「ディザスタームービーとしてそれなりに楽しんだ」カウントダウン kenshuchuさんの映画レビュー(感想・評価)
ディザスタームービーとしてそれなりに楽しんだ
放射線を扱ったディザスタームービーってなかなか珍しい。東日本大震災の福島原発を扱った「Fukushima50」もディザスタームービーとは言えないものだし。そりゃそうだ。放射線は目には見えないものだから緊迫感を伝えるものがガイガーカウンターだけになってしまう。ディザスタームービーとしてはとても地味になる。
本作のうまいところは、放射線だけではなく火災と合わせた事故として描いているところ。これで目に見えないという放射線の特性による地味さをカバーできる。さらにセシウムと水が合わさると爆発するという設定(フィクションだと思うが)によって緊迫感を増すことに成功していた。ただ、大惨事に発展する条件が火災現場の高濃度セシウムに雨が降り注ぐことなのがややインパクトの弱さを感じてしまう。それでも近くを飛んでいた鳥たちが放射線を浴びてボトボトと落ちていくシーンはなかなかいい演出だった。あれは地味に怖い。
政府の中枢にいる人間たちの汚い部分を見せるのもなかなかうまかった。事故の被害が相当やばいことになるとわかった後、高官もしくは政治家たちが自分たちの家族にだけ避難の指示を伝えるシーンはある意味人間らしかった。ただ、香港映画や中国映画なので、最終的には政府の人間はちゃんとしているよ!という流れになってしまう。もう、これは仕方ないのだろう。

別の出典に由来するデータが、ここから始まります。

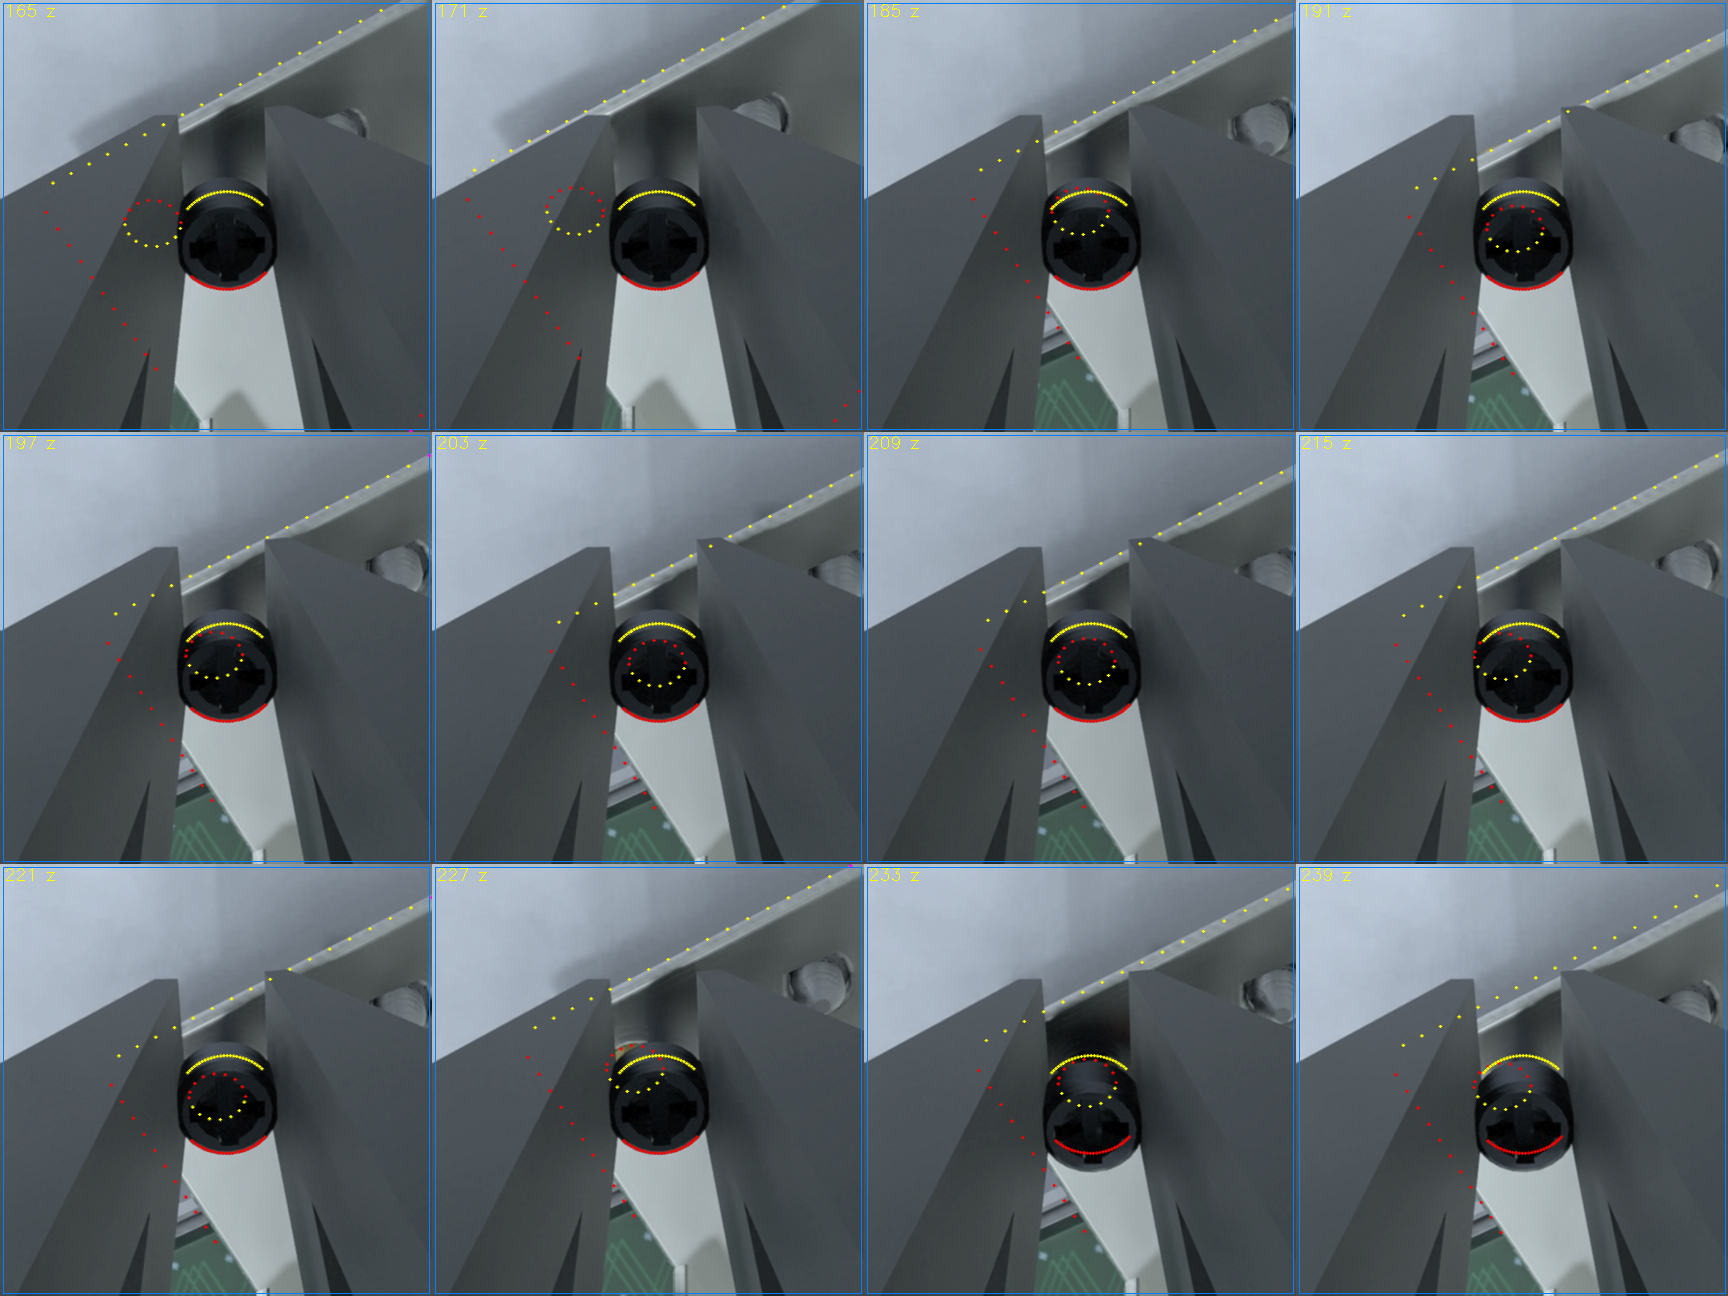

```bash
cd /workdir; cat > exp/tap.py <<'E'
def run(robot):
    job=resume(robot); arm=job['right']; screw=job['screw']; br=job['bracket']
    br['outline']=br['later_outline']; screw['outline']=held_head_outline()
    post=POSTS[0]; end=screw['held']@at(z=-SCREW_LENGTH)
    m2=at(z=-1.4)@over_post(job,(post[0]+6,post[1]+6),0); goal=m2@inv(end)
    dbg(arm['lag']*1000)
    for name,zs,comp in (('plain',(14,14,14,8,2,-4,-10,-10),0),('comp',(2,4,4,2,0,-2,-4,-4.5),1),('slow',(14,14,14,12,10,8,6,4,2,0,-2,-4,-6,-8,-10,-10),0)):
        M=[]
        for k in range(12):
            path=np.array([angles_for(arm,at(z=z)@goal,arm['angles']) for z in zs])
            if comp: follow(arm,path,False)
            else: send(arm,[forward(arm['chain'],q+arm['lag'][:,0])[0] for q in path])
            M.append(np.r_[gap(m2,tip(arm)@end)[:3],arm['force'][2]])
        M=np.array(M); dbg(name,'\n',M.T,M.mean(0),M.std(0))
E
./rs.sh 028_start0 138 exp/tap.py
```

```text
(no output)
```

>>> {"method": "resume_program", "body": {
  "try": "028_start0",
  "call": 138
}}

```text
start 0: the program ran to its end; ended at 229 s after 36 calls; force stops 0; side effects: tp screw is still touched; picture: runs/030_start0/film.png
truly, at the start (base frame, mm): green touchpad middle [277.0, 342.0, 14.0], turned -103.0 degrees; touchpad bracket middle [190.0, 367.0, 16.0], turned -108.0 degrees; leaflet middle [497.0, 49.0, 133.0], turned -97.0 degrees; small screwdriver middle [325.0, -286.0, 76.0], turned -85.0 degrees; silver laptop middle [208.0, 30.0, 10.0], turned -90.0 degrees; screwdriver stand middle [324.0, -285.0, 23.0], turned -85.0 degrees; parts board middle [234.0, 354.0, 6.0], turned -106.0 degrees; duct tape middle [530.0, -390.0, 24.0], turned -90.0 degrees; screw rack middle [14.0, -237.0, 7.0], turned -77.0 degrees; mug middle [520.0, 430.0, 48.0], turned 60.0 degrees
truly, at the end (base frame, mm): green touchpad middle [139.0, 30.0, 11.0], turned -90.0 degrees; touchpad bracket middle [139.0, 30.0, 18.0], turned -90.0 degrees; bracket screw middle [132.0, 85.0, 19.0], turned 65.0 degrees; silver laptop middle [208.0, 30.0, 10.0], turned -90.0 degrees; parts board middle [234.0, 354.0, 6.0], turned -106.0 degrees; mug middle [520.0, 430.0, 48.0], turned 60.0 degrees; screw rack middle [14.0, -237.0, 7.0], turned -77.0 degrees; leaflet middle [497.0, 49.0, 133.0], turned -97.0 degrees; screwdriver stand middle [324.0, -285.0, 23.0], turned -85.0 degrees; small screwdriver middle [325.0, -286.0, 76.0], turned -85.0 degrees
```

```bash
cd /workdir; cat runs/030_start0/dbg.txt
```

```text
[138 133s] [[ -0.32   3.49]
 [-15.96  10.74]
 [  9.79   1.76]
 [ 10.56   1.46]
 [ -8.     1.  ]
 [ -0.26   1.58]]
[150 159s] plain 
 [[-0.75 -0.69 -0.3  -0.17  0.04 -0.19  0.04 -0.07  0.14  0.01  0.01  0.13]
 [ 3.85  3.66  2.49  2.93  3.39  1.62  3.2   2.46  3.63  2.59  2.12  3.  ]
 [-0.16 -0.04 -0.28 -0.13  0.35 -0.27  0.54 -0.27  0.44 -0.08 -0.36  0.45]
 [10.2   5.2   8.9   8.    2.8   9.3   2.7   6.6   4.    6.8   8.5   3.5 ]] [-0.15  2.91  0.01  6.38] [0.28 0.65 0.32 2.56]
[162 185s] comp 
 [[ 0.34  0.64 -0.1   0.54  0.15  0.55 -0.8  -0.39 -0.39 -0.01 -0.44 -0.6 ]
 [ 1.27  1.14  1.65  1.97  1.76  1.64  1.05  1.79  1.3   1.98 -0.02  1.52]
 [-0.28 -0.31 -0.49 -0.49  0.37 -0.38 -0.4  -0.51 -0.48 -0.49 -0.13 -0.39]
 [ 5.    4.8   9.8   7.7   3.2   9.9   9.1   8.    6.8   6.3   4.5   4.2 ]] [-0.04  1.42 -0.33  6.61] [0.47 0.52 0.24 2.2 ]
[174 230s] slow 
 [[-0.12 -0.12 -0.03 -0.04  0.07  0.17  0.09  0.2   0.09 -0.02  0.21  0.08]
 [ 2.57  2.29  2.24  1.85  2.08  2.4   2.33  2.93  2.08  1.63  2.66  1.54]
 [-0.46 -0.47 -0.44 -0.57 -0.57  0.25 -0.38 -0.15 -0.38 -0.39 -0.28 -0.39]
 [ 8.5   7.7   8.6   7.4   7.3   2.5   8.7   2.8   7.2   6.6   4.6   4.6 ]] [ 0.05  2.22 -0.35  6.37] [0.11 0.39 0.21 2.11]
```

「アルマゲドン」のような、自己犠牲のヒロイズムが相変わらず描かれていたのもほんの少しげんなりした。しかも悠長に(正しい表現ではないかもしれないが)口笛を吹いたり歌ったりしながら死んでいく。最後まで助かる道を探そうとあがいてほしかった。「TOKYO MER」(劇場版は観ていないけど)なら絶対にこんな展開じゃないんだろうと思う(あの展開がいいとは言えないけれど)。こんな自己犠牲もまた香港映画っぽいと言える。
ただ、嫌だったわけでもつまらなかったわけでもない。文句は言いながら、ディザスタームービーとしてそれなりに楽しんでいた自分がいる。なんなら最後は少し感動したくらい。もう少し多くの人に観てもらってもいい映画だ。